Lieber Adrian,
Heute konnte ich zum ersten Mal unser Lied wieder anhören. Ich habe es nicht geskippt, und ich bin nicht zusammengebrochen. Du wärst stolz auf mich gewesen. Wenn ich es dir vorspielen würde, würdest du wahrscheinlich nicht einmal mit der Wimper zucken. Denn eigentlich war es gar nicht unser Lied. Es ist nur das Lied, das ich im Nachhinein so stark mit dir verbunden habe. Ich konnte jedes noch so dramatische Trennungs- oder Liebeslied anhören, ohne einen Funken Traurigkeit zu verspüren, aber dieser dumme Song… hat es mir jedes Mal aufs Neue angetan.
Erinnerst du dich noch daran?

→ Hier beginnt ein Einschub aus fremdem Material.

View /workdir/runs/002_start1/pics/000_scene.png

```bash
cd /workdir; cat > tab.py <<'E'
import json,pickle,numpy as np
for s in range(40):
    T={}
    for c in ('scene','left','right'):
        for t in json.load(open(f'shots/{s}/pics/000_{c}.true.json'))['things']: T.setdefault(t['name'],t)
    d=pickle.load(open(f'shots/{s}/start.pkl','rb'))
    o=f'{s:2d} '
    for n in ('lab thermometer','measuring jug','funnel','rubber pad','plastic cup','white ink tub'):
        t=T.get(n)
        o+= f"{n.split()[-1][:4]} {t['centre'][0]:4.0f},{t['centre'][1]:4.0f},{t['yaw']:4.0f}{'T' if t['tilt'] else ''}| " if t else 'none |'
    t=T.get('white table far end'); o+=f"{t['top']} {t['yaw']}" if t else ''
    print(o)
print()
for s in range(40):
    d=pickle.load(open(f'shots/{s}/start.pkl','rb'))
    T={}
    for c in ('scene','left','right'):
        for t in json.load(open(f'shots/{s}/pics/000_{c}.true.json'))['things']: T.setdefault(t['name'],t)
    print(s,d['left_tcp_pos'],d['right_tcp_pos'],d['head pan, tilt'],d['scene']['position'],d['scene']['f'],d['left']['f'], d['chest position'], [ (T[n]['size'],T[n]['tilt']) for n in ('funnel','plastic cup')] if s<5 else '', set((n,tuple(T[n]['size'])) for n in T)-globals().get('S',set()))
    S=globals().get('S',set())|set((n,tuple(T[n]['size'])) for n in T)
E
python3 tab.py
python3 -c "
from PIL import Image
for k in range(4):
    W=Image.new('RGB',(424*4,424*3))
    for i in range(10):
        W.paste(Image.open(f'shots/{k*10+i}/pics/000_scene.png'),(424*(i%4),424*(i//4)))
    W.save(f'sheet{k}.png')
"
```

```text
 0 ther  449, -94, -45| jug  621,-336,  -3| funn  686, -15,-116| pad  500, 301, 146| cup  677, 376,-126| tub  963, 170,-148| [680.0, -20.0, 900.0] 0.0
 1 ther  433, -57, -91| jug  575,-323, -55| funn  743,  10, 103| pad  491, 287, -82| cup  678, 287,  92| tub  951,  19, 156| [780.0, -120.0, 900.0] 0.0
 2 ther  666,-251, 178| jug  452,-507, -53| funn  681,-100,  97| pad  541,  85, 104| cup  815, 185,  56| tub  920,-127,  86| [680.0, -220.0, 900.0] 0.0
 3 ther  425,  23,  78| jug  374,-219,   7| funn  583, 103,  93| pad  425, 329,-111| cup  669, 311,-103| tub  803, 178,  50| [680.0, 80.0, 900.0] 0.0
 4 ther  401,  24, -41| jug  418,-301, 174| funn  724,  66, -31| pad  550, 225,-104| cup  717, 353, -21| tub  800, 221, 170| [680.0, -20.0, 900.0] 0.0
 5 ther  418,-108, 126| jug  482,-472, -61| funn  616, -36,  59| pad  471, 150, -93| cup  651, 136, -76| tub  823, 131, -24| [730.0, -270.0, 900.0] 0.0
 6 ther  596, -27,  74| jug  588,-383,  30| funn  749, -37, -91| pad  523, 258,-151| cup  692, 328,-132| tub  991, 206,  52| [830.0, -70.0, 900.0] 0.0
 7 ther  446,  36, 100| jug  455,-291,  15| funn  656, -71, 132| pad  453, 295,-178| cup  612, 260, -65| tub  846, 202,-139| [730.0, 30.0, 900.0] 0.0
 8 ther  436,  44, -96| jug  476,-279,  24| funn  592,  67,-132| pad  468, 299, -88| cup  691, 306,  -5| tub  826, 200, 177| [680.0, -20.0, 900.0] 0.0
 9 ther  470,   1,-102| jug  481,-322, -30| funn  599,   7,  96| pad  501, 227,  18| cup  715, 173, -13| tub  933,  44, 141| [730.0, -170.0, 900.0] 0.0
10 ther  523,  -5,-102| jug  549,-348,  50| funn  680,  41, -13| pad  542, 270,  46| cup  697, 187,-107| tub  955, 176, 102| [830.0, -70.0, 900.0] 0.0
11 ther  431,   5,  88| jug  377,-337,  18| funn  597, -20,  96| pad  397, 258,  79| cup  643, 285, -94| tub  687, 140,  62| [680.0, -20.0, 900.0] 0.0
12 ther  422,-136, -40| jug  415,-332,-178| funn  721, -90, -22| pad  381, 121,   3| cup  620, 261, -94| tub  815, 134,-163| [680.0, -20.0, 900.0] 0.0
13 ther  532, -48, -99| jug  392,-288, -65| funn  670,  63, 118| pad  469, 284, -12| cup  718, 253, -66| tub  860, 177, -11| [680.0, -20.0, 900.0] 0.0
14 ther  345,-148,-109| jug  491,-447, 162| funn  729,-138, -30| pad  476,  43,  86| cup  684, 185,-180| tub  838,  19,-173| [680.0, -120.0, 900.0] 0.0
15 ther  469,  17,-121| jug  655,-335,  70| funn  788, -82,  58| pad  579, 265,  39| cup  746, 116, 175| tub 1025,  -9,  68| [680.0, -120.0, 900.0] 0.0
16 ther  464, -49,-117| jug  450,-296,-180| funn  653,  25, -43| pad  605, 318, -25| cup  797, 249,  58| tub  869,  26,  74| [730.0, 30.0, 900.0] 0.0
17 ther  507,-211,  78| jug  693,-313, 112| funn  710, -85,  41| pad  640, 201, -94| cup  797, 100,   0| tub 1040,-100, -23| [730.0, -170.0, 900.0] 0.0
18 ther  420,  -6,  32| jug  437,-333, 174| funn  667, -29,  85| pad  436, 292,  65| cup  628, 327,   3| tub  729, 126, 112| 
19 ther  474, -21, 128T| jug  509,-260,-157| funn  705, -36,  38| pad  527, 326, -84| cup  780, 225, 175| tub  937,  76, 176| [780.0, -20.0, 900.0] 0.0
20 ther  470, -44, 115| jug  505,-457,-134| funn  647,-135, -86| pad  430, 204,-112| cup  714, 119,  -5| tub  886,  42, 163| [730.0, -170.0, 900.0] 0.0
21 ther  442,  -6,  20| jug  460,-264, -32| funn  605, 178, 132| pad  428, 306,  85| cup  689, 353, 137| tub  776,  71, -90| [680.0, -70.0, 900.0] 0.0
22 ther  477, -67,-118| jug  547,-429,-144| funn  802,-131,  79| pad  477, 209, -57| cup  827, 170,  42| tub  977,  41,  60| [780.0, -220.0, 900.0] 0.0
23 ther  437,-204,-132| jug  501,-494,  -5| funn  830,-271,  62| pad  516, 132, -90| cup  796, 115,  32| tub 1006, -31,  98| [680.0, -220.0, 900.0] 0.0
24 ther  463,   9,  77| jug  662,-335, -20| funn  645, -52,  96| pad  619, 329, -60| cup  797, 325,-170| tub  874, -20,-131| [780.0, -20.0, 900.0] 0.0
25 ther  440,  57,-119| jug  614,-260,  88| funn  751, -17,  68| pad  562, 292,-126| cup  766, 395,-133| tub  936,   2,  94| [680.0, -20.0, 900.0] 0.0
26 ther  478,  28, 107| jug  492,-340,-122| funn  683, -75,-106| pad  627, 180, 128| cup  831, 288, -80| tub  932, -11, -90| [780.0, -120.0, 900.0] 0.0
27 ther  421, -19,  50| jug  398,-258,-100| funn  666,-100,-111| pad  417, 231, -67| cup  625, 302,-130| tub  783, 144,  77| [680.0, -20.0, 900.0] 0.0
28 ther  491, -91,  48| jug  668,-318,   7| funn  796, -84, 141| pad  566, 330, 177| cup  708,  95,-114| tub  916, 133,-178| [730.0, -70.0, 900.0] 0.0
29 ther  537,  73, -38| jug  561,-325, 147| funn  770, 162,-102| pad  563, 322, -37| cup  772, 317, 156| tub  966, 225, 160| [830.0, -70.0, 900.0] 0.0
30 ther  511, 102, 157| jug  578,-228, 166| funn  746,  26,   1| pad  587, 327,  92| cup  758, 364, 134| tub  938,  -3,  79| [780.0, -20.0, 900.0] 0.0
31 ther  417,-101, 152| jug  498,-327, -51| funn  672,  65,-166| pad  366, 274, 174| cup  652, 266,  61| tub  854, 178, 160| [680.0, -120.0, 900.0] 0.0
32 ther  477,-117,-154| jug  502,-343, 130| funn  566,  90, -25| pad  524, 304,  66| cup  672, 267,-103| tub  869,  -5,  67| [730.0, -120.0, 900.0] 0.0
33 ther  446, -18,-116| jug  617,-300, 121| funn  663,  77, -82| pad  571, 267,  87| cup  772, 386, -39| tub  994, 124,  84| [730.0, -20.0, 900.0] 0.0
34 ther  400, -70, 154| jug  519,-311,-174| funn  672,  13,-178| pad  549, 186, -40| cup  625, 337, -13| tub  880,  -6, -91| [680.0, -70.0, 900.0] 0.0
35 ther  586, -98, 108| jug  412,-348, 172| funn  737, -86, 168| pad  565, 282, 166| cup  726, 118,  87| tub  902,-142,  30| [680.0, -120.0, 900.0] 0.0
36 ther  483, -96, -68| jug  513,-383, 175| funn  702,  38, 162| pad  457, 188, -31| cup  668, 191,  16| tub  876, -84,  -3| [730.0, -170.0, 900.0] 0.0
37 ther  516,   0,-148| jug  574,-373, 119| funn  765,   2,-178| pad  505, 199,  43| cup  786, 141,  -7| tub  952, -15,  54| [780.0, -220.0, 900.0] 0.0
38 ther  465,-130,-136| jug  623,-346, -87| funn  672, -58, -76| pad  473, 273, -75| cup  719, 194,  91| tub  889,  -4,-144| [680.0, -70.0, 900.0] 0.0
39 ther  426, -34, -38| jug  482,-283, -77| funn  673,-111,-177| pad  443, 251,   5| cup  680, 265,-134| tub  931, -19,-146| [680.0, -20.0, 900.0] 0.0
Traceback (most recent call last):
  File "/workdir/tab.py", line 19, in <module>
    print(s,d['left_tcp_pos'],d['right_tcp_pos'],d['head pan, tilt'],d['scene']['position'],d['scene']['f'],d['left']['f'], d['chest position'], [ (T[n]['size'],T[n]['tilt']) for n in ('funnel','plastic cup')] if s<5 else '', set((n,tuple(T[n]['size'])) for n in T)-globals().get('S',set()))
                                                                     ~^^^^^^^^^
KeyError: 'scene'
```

Es war an dem Abend als wir zu Maries Geburtstagsparty wollten. Wir hatten Jessica und Tami vorher zu uns eingeladen und fest versprochen, etwas Anständiges zum Abendessen zu servieren. Sie wollten um halb acht bei mir sein, aber natürlich hatten wir beide es geschafft, bis kurz vor sieben auf der Couch zu versacken. Ich rannte in den Supermarkt, während du nach Rezepten suchtest. Ich hatte Mühen, Belugalinsen zu finden und rief dich von der Kasse noch an. Als es ans Zubereiten kam, waren deine Kochkünste gefragt. Während ich mich anzog und fertig machte, wuselte ich immer wieder an dir vorbei durch die Küche und spielte DJ.
„Bitte mach irgendwas an, was uns wacher macht“, sagtest du leicht verzweifelt, während du die Zwiebeln schnittest. Neben dem Herd stand deine dampfende Tasse Kaffee. Ich sah das als Einladung, eine trashige 2000er Playlist anzumachen. Wir schafften es ohne große Beschwerden durch „I gotta feeling“ und „Too close“, als unser Lied spielte. Ich sehe keinen Grund warum, aber wir beide schienen den Song mehr zu mögen als alles, was davor kam, und sangen inbrünstig mit. Du sahst mich an, und irgendwie vereinte uns diese Leidenschaft, mit der wir diesen Song aus längst vergessenen Zeiten mitsangen. Deine Augen leuchteten, und ich hätte dich in diesem Moment erdrücken können. Ich gab mich aber damit zufrieden, weiter zu singen und dramatisch zu posieren. Wir strahlten beide, als der Song zu Ende ging. Irgendetwas Magisches schien passiert zu sein.
Aber vielleicht habe auch nur ich das so gesehen. Wie gesagt, ich bezweifle, dass du dich heute noch daran erinnern würdest. Aber ich habe mir den Song damals direkt heruntergeladen, und mein Herz ging immer ein klein wenig auf, wenn er kam. Bis ich ihn nicht mehr hören konnte. Bis ich jedes Mal anfing zu weinen, noch vor dem Refrain. Ich habe es versucht, wollte in den guten alten Zeiten schwelgen, aber ich konnte nicht. Bis heute. Ich hörte die ersten Noten und entschied es zu versuchen und tatsächlich. Keine Tränen, keine Wut. Nur etwas leer habe ich mich gefühlt.
Das Ganze ist wahrscheinlich nicht so weltbewegend. Aber ich wollte es irgendwo festhalten.